In healthcare “neighborhoods,” cloud-building expectations are robust. To guard protected health information (PHI) and ePHI, guidelines in HIPAA, the Health Information Technology for Economic and Clinical Health Act and the HITRUST CSF lay out specific obligations around security due diligence, data protection and incident remediation. CSPM solutions help ensure that cloud environments are up to code.

Aaron Ansari
You’re compliant right up until the point that you’re not. As a result, you need continual visibility of data ownership.”

Aaron Ansari Global Vice President of Cloud Security, Trend Micro

Ultimately, Ansari notes, CSPM tools are a critical part of the shared responsibility model of healthcare data security. While providers do have an obligation to meet their commitments around HIPAA and HITRUST-compliant data protection, healthcare agencies are responsible for the continual evaluation of cloud environments.

“You’re compliant right up until the point that you’re not,” says Ansari. “As a result, you need continual visibility of data ownership.”

Best Practices for CSPM Implementation

To ensure that CSPM tools deliver on their protective potential, Miron offers four best practices:

  1. Leverage solutions that can scan all public clouds. With many healthcare organizations now using multiple clouds to empower hybrid work and deliver telehealth services, it’s critical to use CSPM tools capable of scanning all connected public clouds for potential problems and vulnerabilities.
  2. Ensure CSPM automation. Miron notes that newly created cloud accounts are often more likely to have security issues. As a result, your CSPM tool should be capable of automatically scanning new accounts as soon as they are created.
  3. Integrate CSPM with ticket systems. “It’s easy to miss an alert email and end up exposed,” says Miron. “Integrate your CSPM tool with a ticketing or management system so that issues are brought to the team’s attention quicky.”
  4. Inspect all issues.

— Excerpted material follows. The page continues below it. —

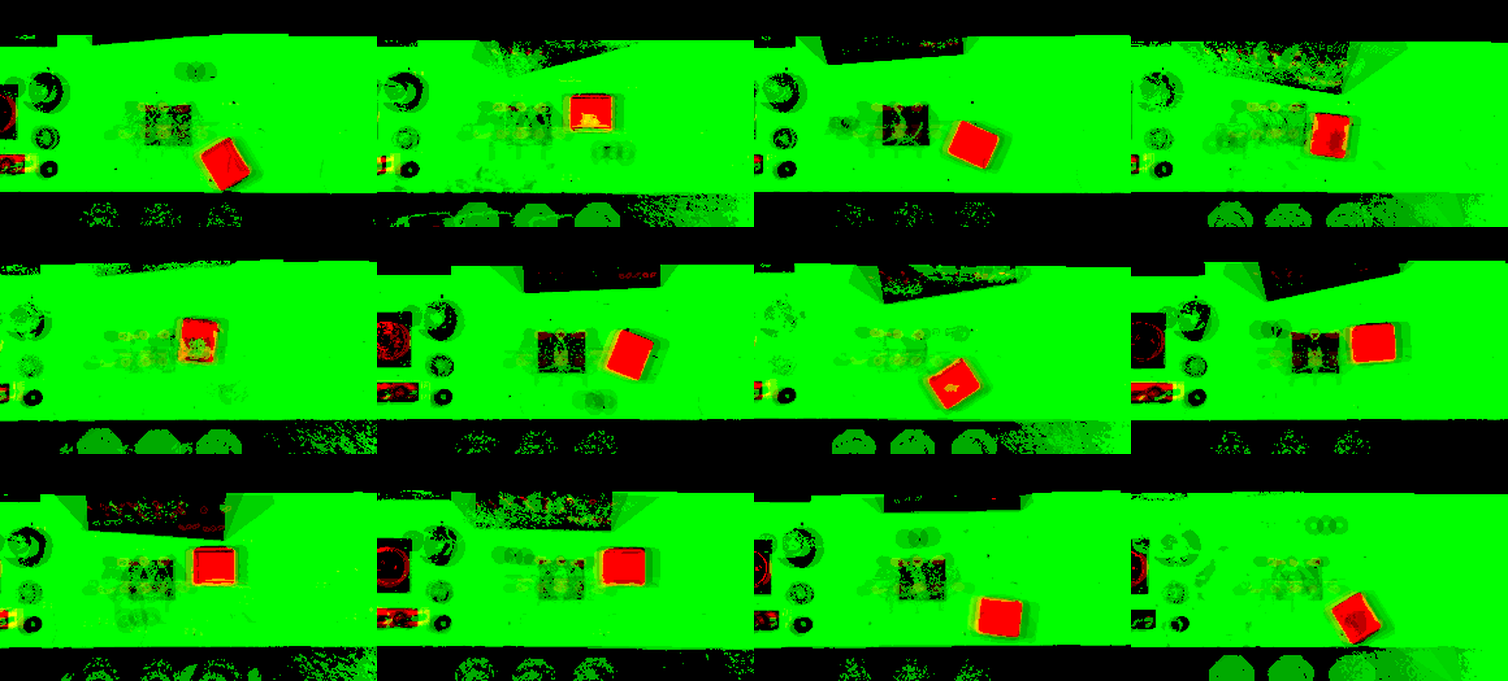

Even if your CSPM tool reports an issue that appears to be outdated, Miron cautions against ignoring it. “Since cloud resources frequently change in response to demand, there may be an issue that only arises at certain times, when certain resources spin up or are under heavier loads. Always inspect and solve all significant issues.”

CSPM: Capitalizing on the Cloud for Healthcare

“In the cloud, any resource can potentially be exposed directly to the internet, sometimes in ways that aren’t obvious unless you have experience,” Miron says.

CSPM tools help fill in the blanks by providing a way to detect, identify and remediate insecure cloud configurations before they become substantial security issues.